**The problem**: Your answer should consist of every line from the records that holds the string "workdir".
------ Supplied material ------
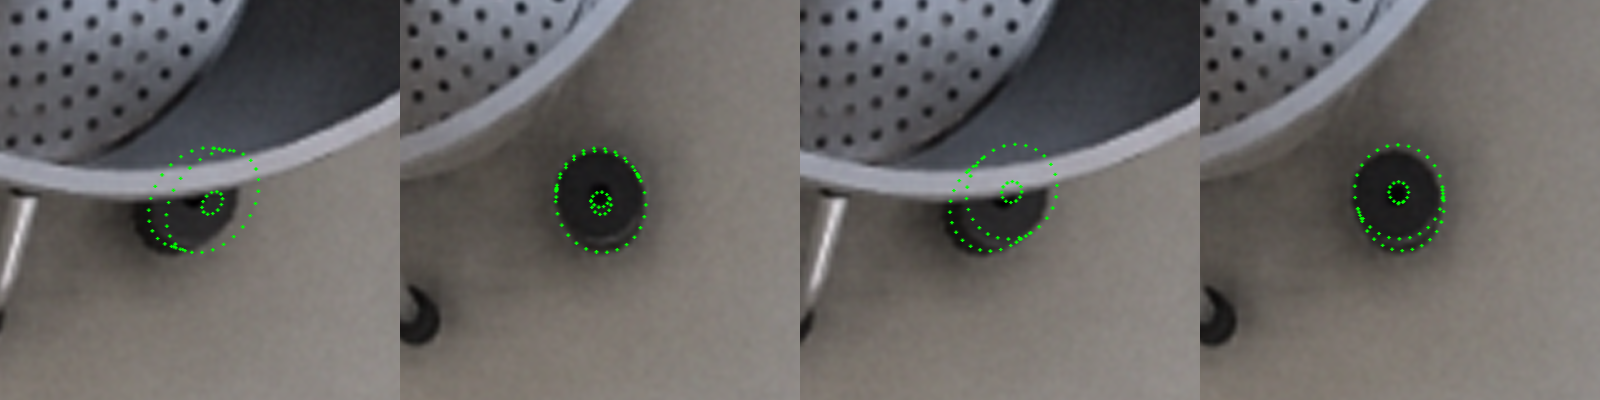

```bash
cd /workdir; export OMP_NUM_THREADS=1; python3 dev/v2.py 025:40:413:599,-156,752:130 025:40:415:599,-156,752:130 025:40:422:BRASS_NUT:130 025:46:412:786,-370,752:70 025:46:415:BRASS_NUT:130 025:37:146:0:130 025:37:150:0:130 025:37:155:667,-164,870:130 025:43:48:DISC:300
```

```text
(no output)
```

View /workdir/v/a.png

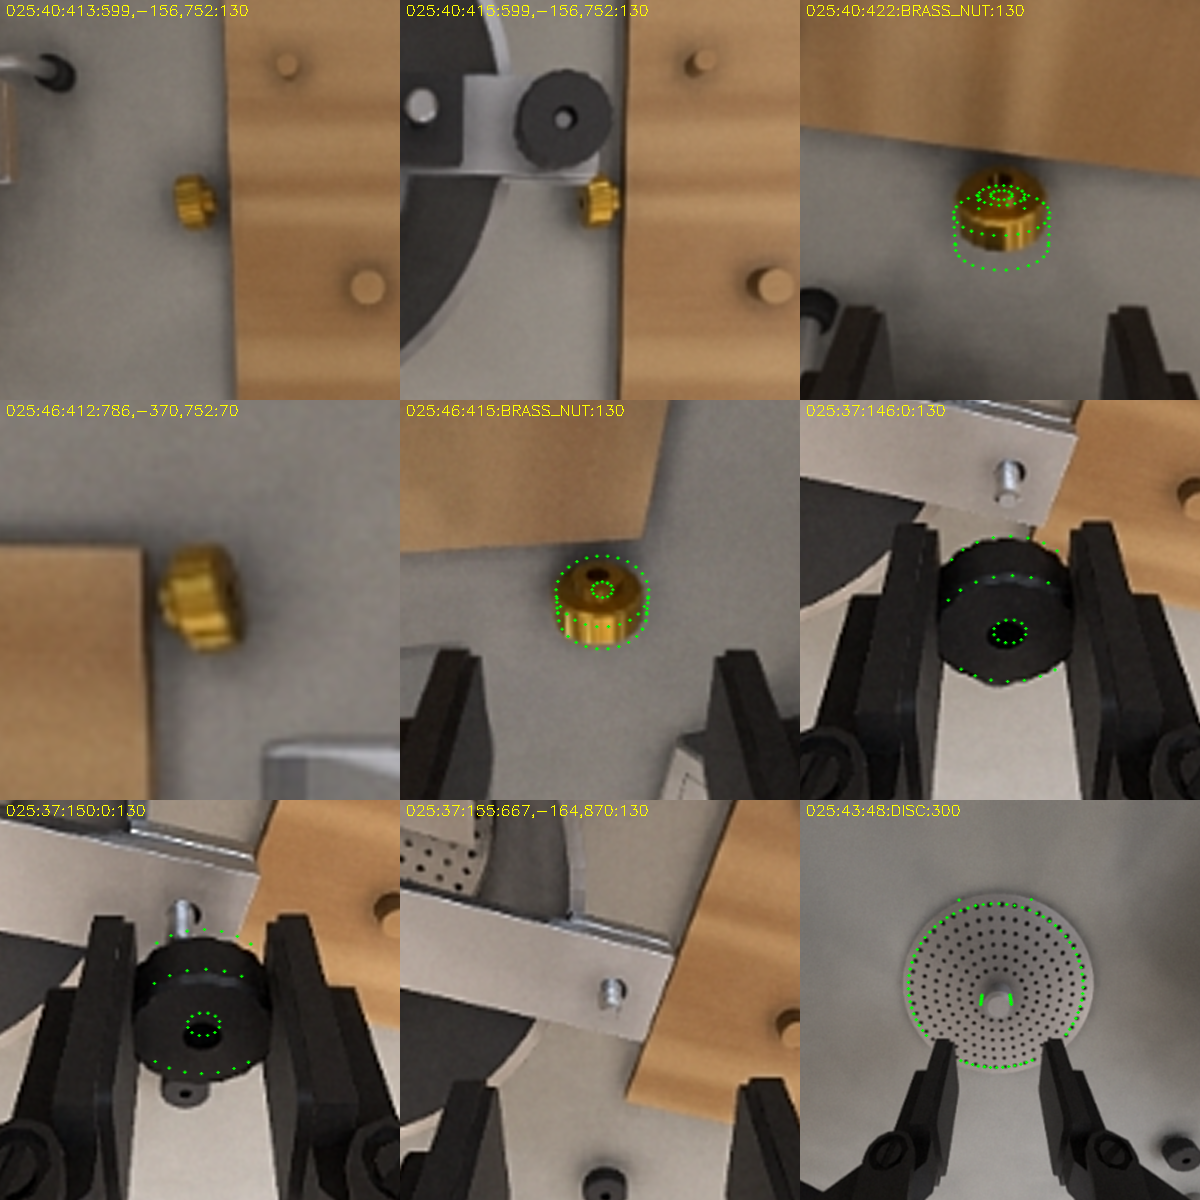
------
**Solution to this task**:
cd /workdir; export OMP_NUM_THREADS=1; python3 dev/v2.py 025:40:413:599,-156,752:130 025:40:415:599,-156,752:130 025:40:422:BRASS_NUT:130 025:46:412:786,-370,752:70 025:46:415:BRASS_NUT:130 025:37:146:0:130 025:37:150:0:130 025:37:155:667,-164,870:130 025:43:48:DISC:300
View /workdir/v/a.png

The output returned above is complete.